Zona de mutación

Fiebre megalomaníaca

Se suele llamar la atención sobre aquellas personas creyentes en la re-encarnación, quienes suponen por alguna razón que sus cuerpos son el soporte físico actual del alma de alguna celebridad del pasado: Napoleón, el Che Guevara, Marilyn Monroe, etc. La actividad teatral se nutre de una fantasía megalomaníaca parecida. Los proyectos de los realizadores dan curso a que en ellos encarnen las voces de Shakespeare, Sófocles, Beckett, y tantos más que concitan tan sintomáticos envanecimientos. Ese cuadro puede ser propicio para asentar alguna lectura psicoanalítica, digna causa para quien realiza tales menesteres, que no son el propósito aquí. Lo cierto es que tales fantasías expresan una no menos fantasiosa voluntad de despegue o pertenencia. A las dos semanas de ingresar a los estudios teatrales, un alumno ya puede vérselas con los asedios anímicos de Otelo. Así, Shakespeare no sólo es ‘nuestro contemporáneo’, sino un hermano, peor, un par. Esto demuestra que no cuesta mucho ser del palo de la farándula histórica. Hacer teatro incluye esas proximidades fideísticas, esas introducciones al alma de los íconos referenciales.
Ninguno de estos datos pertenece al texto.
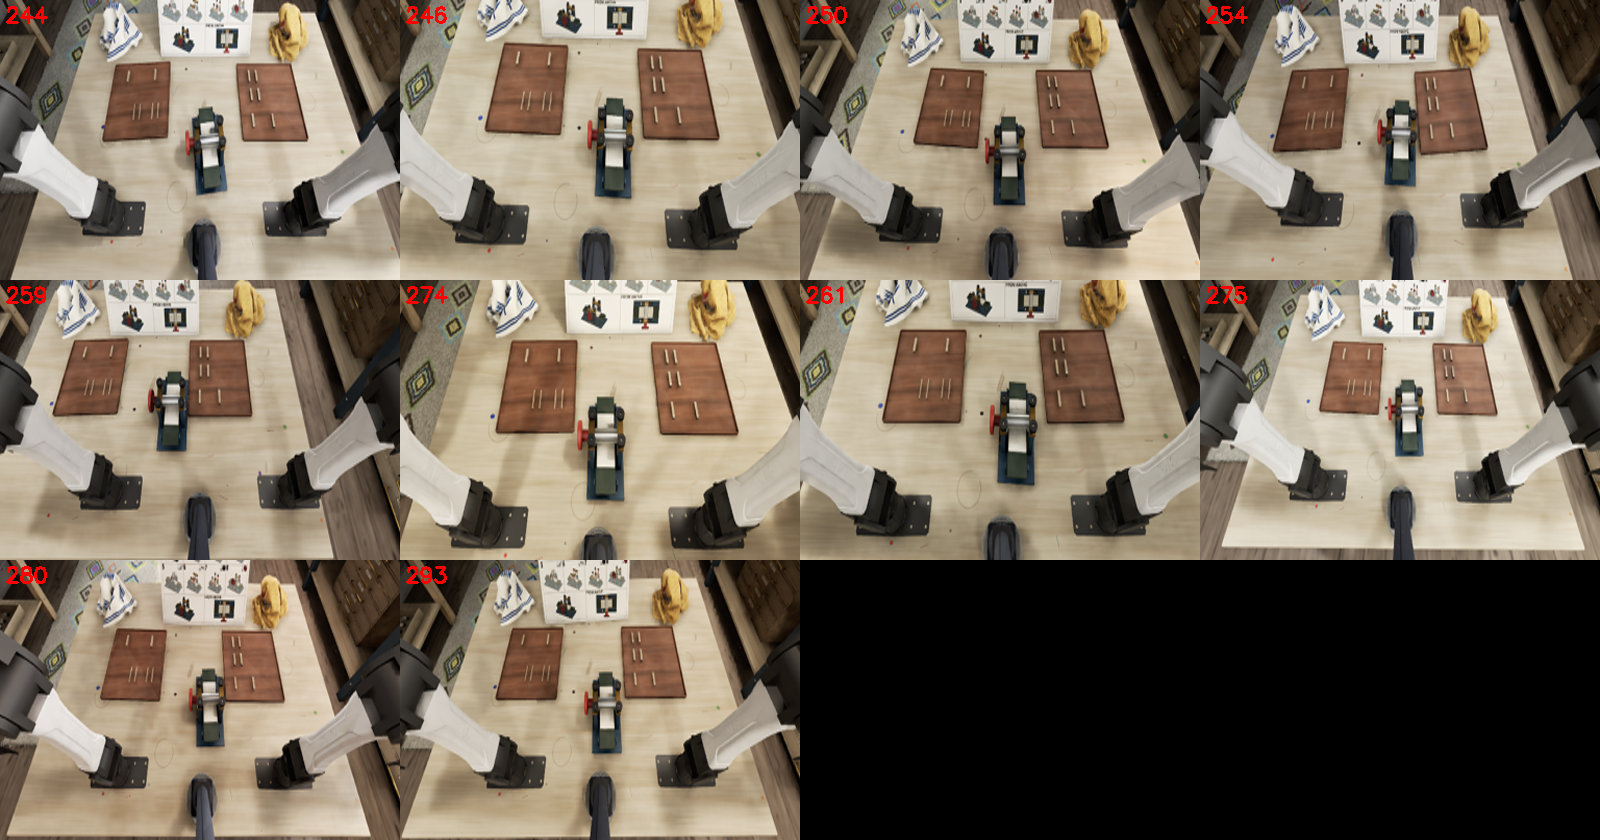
Hasta las graciosas inversiones del tipo «si al final Shakespeare hacía lo mismo que yo hago ahora», aunque la modestia indicara que la fórmula fuera mejor: «yo hago lo que Shakespeare hacía». Pero las buenas intenciones relevan de esas menudencias éticas. La distancia de los muertos, paradójicamente, autoriza las apropiaciones sacrílegas de los epígonos vivos. La ablución con el alma de los sagrados precursores ayuda a ver el fin y no el medio, lo que lleva, en el mejor de los casos, hacia él, cosa que no preocupa mayormente a nadie pues se supone que el tiempo y eventualmente la Historia, pone a cada quien en su lugar.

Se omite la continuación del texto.